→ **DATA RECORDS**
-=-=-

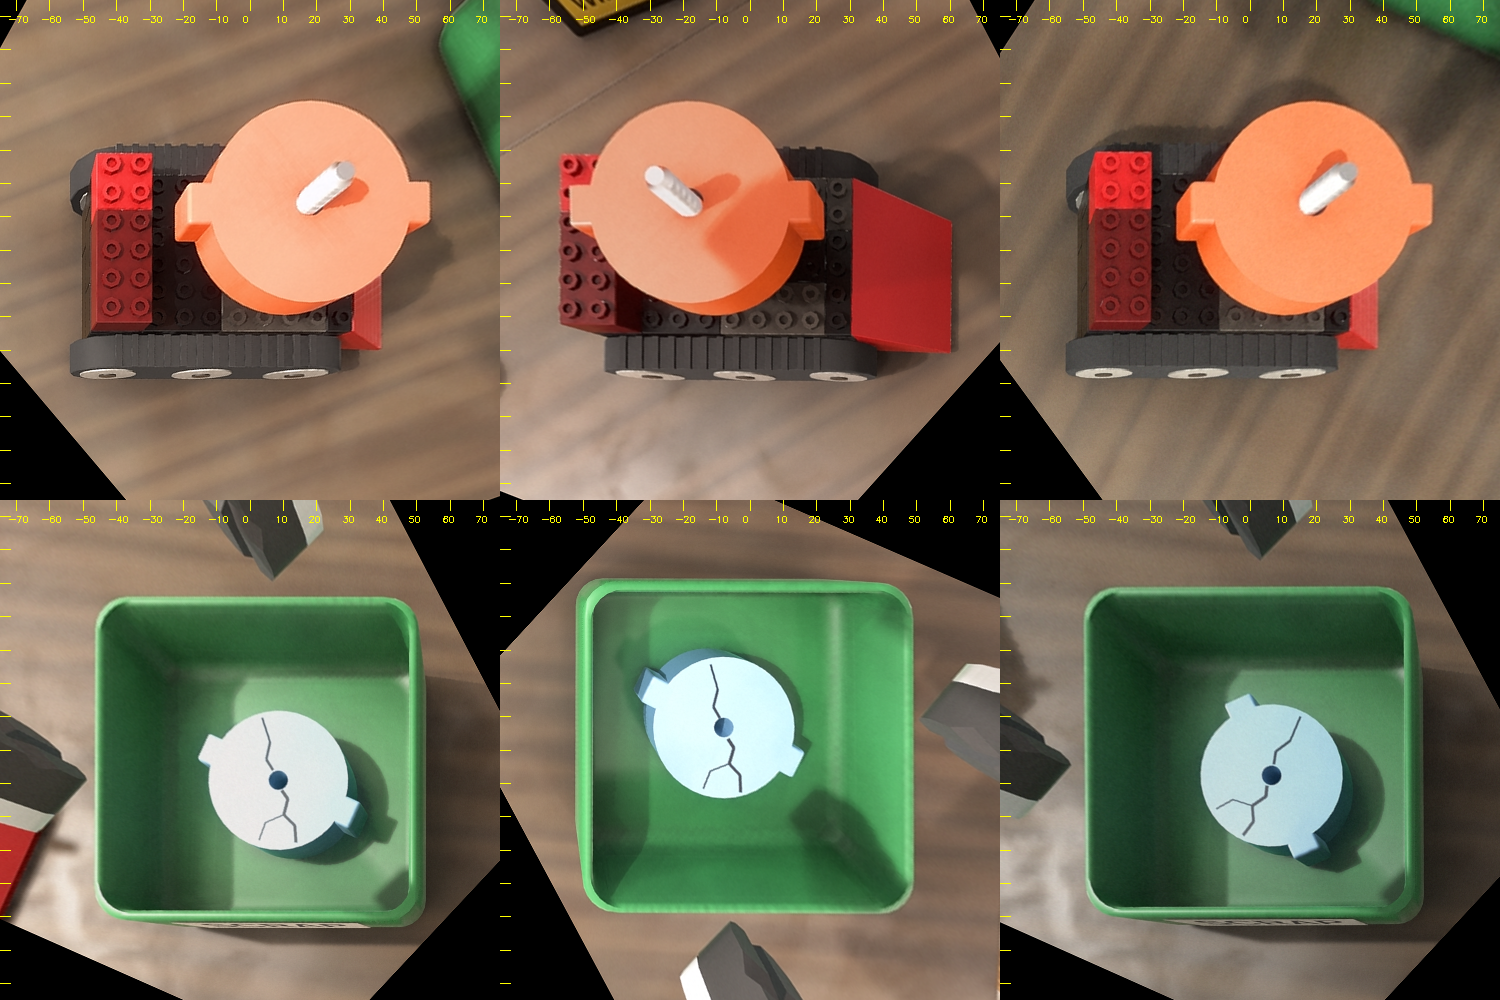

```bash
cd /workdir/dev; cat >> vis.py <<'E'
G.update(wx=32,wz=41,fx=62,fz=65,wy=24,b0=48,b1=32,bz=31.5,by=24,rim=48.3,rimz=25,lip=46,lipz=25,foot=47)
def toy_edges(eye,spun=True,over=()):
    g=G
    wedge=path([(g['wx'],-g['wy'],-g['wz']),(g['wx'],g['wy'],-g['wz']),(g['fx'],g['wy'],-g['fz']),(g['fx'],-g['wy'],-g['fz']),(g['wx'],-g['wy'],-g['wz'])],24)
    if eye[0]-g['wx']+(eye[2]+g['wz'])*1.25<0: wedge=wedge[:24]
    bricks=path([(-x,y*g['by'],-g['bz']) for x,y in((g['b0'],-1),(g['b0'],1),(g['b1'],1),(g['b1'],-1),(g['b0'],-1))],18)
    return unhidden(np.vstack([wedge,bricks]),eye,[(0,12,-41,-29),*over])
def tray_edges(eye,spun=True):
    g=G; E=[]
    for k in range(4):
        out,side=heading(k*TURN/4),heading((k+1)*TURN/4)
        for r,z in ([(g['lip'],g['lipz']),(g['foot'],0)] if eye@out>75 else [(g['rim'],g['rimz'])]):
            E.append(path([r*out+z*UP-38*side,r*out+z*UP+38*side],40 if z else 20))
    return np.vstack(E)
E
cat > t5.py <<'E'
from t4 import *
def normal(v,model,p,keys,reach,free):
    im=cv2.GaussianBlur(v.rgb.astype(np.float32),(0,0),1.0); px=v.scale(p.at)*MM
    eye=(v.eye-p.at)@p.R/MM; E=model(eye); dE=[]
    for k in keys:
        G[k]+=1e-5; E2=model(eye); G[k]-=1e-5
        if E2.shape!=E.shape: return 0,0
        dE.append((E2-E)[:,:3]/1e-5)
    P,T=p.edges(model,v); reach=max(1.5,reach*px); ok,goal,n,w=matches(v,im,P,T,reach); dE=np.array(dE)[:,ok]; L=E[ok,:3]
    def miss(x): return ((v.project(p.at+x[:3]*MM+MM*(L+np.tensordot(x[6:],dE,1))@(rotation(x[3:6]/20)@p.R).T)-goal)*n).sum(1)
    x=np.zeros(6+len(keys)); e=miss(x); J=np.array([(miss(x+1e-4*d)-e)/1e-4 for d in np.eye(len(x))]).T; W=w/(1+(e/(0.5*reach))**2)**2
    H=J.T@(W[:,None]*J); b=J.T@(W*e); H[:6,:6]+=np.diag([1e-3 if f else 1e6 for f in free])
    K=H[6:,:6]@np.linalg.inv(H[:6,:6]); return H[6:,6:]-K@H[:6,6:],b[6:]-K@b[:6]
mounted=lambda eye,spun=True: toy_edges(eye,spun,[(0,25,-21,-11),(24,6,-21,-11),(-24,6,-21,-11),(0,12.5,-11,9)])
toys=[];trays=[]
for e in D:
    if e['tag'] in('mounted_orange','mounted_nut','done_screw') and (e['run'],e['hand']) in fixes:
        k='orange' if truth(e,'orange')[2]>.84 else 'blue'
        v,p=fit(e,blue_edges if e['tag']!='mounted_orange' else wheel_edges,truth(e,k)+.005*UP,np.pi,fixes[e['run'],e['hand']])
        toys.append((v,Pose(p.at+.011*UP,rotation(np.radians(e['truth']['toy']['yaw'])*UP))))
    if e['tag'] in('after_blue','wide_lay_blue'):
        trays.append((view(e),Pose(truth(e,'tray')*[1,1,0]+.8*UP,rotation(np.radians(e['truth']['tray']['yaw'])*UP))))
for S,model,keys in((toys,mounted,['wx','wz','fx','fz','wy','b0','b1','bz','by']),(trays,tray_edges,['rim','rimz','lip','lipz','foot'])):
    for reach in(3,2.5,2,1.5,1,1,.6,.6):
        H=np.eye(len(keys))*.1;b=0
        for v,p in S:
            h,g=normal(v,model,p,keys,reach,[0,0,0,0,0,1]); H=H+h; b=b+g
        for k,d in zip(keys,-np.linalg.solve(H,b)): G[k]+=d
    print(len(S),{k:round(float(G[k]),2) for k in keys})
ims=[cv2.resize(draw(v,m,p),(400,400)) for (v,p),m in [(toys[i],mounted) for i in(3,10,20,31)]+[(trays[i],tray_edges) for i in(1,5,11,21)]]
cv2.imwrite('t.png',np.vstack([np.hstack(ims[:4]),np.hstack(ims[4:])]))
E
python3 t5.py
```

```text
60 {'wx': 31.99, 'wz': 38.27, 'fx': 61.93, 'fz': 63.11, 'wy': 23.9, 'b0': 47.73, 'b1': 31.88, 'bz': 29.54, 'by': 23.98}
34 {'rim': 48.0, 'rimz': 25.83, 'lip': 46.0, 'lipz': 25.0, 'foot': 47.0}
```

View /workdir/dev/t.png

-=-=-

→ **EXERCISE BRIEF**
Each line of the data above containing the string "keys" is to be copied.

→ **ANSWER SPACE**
def normal(v,model,p,keys,reach,free):
    for k in keys:
    x=np.zeros(6+len(keys)); e=miss(x); J=np.array([(miss(x+1e-4*d)-e)/1e-4 for d in np.eye(len(x))]).T; W=w/(1+(e/(0.5*reach))**2)**2
for S,model,keys in((toys,mounted,['wx','wz','fx','fz','wy','b0','b1','bz','by']),(trays,tray_edges,['rim','rimz','lip','lipz','foot'])):
        H=np.eye(len(keys))*.1;b=0
            h,g=normal(v,model,p,keys,reach,[0,0,0,0,0,1]); H=H+h; b=b+g
        for k,d in zip(keys,-np.linalg.solve(H,b)): G[k]+=d
    print(len(S),{k:round(float(G[k]),2) for k in keys})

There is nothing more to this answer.